My greatest fear is that many of my friends, and many working class youth all across the nation, do not have the option of weighing personal, moral, or political convictions about the theoretical reasons for war. Instead, in order to participate in higher education or simply have enough money to live, many of this country’s youth are effectively forced into being on the frontlines of war because it is the best way to survive. And on the eve of war, all I can do is hope for their safety, hope that Aaron can soon come home to his baby son.
My friend’s name is Aaron, and soon he will be going to war.

—Elisabeth Reinkordt ’05

My sister is 26, a graduate of Yale University and a practicing doctor who specializes in Gynecology and Obstetrics. She is also a Captain in the United States Army. Usually the second sentence gets the stare. Ivy League institutions just don’t spawn ranking officers like they used to.

You are probably wondering how my Ivy League-educated sister, a liberal Democrat who is 5feet tall, weighs one hundred pounds, and is too small to effectively carry an M-16—she is trained to carry a 9mm side arm—ended up at basic training in San Antonio straight from graduation in New Haven. The answer is simple and mirrors many other soldiers’ experiences. The army pays for school! The army agreed to pay the costs of her medical school in exchange for my sister’s skills after she graduated. She joined so that she could be a doctor and make it easier for my parents to pay for me to go to college.
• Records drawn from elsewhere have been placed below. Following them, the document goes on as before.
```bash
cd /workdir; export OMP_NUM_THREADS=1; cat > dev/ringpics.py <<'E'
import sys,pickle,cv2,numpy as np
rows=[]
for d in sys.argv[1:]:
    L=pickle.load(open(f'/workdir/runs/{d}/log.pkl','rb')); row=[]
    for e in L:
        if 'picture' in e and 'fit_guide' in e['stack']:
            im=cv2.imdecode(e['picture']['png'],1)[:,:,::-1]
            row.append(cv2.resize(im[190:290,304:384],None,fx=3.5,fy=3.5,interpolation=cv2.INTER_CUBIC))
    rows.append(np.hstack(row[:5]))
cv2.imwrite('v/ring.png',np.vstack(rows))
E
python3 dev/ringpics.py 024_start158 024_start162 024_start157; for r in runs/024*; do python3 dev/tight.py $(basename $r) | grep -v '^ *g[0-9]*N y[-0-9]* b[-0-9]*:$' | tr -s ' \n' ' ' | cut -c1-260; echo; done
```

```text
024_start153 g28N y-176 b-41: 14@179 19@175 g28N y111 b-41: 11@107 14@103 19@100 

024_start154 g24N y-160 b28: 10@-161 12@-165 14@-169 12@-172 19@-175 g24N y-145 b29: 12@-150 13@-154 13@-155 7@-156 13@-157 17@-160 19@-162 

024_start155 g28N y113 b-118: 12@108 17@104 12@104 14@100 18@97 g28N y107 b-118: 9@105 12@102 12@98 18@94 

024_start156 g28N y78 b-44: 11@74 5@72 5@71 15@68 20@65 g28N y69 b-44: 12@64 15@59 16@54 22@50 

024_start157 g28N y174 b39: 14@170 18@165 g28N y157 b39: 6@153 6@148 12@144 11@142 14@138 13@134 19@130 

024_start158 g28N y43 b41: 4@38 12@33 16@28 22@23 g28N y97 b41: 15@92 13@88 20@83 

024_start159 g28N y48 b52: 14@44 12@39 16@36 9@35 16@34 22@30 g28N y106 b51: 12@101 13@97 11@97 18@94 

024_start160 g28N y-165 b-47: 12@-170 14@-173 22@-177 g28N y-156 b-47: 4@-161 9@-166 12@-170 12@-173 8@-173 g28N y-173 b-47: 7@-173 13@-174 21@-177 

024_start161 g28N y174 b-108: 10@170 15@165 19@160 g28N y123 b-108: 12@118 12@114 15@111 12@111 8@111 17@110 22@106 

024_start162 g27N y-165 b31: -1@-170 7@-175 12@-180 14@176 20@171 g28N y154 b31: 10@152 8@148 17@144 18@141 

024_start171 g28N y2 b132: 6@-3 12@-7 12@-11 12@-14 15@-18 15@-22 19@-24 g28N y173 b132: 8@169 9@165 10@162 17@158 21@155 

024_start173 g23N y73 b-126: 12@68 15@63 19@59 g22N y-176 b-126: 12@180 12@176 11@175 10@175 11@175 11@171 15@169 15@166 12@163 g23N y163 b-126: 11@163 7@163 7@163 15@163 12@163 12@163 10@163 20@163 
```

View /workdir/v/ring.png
So far my sister has been lucky. She is stationed in an Army Hospital in Washington, D.C., and has received no orders indicating she will be sent to the Middle East. For the foreseeable future, the closest she will come to war with Iraq is treating American soldiers injured there. However, six members of her medical corps have been sent, two to aircraft carriers in the Persian Gulf, four to Hospitals in Kuwait. While any deployment of my sister to the Middle East seems unlikely now, it’s always a possibility looming in the back of my family members’ minds.

My sister’s name is Caela and, for now, she is not going to war.